Malam di Lourdes masih cukup panjang. Kafe dan toko suvenir di sekitar hotel masih banyak yang buka hingga larut malam. Bersama seorang teman saya pun terdampar di sebuah kafe yang dipenuhi pengunjung dari berbagai negara. Dari Filipina sampai Meksiko. Para peziarah inilah yang ikut menghidupkan ekonomi lokal Lourdes. Sulit dibayangkan kala Lourdes kehilangan semua turisnya (baca: peziarah).
Lourdes boleh jadi tidak berubah banyak andaikan tidak terjadi keajaiban di Gua Massabielle. Adalah seorang gadis desa bernama Bernadette Soubirous yang kemudian merubah nasib kota ini. Dari sebuah desa menjadi kota tujuan ziarah umat Katolik dari seluruh dunia. Bahkan bisa dibilang paling terkenal di Eropa.
Setiap tahun sekitar 5 juta peziarah dari seluruh penjuru dunia datang dan berdoa di "Grotto of Massabielle". Di tempat inilah terjadi penampakan Bunda Maria pada tahun 1858. Seorang gadis kecil 14 tahun, Bernadette Soubirous (sekarang St. Bernadette), yang beruntung menerima anugerah penampakan itu.
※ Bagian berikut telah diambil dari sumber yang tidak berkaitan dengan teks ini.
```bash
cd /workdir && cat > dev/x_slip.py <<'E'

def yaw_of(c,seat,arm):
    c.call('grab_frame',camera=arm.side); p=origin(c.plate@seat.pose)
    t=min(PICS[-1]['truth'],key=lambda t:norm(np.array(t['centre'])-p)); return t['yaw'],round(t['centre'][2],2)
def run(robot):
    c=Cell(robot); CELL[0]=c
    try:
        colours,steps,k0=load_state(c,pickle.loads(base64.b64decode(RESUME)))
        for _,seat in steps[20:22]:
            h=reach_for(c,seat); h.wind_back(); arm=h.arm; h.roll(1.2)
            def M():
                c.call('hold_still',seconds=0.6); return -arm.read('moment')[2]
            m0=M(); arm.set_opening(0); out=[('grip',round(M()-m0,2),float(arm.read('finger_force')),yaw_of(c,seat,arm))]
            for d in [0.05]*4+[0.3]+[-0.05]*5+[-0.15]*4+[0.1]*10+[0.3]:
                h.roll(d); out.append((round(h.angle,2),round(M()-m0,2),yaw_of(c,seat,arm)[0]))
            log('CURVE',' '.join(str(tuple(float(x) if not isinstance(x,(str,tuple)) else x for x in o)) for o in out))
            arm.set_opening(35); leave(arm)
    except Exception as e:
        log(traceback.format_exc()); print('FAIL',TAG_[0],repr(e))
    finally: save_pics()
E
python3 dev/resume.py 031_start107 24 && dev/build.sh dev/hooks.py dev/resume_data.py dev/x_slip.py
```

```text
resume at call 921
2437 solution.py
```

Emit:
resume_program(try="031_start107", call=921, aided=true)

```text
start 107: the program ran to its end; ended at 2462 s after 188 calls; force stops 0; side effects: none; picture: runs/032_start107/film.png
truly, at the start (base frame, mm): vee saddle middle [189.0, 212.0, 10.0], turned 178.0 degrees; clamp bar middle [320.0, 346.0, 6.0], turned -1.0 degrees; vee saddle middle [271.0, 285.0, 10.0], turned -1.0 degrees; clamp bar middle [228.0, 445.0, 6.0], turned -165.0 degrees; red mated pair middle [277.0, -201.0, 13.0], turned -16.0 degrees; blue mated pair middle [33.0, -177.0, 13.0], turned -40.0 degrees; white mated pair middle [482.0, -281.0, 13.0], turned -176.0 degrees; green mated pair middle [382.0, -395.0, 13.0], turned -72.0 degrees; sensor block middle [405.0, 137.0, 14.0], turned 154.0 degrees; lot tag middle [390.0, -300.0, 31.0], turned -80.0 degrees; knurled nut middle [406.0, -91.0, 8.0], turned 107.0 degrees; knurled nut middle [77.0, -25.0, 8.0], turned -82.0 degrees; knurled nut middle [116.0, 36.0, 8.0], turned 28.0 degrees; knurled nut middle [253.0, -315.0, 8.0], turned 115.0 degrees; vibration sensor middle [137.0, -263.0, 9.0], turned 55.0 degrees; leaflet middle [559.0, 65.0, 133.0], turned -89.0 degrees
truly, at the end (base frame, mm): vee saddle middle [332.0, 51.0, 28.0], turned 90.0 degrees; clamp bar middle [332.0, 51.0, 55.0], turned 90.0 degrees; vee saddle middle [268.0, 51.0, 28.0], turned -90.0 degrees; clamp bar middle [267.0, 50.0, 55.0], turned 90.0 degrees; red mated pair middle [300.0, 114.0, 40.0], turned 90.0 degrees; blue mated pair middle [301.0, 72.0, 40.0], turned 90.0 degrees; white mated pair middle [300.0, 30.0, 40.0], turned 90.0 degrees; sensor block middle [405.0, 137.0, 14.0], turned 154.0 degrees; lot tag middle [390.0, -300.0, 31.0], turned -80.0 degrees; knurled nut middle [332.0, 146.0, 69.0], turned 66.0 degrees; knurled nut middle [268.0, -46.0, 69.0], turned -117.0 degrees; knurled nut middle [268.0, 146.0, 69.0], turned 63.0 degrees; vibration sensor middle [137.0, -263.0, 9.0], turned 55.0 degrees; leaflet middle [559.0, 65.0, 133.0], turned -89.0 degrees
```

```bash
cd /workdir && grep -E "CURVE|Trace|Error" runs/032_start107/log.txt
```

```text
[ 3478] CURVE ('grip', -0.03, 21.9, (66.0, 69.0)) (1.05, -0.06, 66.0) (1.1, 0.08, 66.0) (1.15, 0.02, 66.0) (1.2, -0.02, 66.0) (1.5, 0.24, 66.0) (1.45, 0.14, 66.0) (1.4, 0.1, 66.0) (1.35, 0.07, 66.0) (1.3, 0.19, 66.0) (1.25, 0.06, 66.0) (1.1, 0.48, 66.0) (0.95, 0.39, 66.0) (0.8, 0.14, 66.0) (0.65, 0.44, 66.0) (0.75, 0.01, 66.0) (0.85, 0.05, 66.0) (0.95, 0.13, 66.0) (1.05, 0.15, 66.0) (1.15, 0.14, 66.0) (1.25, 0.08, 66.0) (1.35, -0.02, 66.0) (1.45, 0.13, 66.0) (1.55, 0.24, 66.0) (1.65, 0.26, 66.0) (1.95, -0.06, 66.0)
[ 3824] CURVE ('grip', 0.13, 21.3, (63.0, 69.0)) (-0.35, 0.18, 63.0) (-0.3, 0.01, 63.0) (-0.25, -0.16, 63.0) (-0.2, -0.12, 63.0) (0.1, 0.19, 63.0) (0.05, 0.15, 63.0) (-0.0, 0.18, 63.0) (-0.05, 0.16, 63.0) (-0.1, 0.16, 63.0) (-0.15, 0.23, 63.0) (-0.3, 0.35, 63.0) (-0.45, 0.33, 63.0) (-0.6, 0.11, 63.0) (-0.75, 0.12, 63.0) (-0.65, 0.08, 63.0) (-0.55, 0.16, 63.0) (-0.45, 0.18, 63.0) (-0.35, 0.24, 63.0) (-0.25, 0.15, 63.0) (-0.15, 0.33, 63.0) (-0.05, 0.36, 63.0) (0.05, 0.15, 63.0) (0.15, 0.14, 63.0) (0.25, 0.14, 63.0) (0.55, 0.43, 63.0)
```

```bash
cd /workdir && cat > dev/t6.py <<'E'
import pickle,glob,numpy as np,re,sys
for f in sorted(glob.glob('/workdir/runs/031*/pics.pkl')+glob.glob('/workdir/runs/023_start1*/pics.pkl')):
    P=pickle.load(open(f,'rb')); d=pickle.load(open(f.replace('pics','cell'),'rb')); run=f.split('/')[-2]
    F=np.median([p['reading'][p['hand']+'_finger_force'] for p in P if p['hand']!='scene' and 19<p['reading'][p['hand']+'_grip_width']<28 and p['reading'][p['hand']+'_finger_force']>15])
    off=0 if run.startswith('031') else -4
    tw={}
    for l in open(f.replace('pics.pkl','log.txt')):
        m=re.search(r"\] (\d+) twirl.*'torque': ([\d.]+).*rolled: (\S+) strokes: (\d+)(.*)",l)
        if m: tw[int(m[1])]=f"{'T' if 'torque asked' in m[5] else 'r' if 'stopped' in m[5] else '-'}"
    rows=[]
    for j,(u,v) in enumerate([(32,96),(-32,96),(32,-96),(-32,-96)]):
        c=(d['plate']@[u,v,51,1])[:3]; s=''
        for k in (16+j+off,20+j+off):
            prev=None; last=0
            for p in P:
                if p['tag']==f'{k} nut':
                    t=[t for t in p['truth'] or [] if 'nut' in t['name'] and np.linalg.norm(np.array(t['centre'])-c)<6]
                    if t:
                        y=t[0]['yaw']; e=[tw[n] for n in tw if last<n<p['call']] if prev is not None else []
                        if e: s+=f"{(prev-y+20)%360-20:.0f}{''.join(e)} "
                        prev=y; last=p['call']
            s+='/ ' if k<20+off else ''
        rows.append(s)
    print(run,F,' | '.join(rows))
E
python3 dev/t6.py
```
Syahdan, pada hari Kamis, 11 Februari 1858, Bernadette, adiknya Toinette dan temannya Baloume, sedang mencari kayu ke Massabielle. Bernadette melihat seorang "Wanita berbaju putih" muncul di dalam gua. Ia lalu menceritakan penglihatannya. Tetapi, adiknya mengaku tidak melihat apapun.
Mendengar itu, Ibunya memarahi dan melarangnya kembali ke grotto. Namun, pada hari Minggu, 14 Februari, ayahnya mengizinkannya kembali ke sana. Dan terjadilah penampakan kedua. Berita itu pun menyebar dengan cepat ke seluruh desa.
Selanjutnya, Bernadette masih menerima berbagai penampakan berikutnya. Hingga pada tanggal 25 Maret, sudah terjadi penampakan yang ke-16. Saat itulah, "Wanita berbaju putih" itu akhirnya menyatakan siapa dirinya. "Akulah Perawan Suci," katanya.
Bernadette berlari ke desa dan melaporkan hal itu. Pastor Peyramale terpana mendengarnya. Pada tanggal 16 Juli, ketika Bernadette ke padang rumput di seberang jeram Le Gave, sekali lagi dia menerima penampakan. Inilah penampakan ke-18 atau yang terakhir. Bernadette mengaku, "Belum pernah saya melihatnya secantik itu".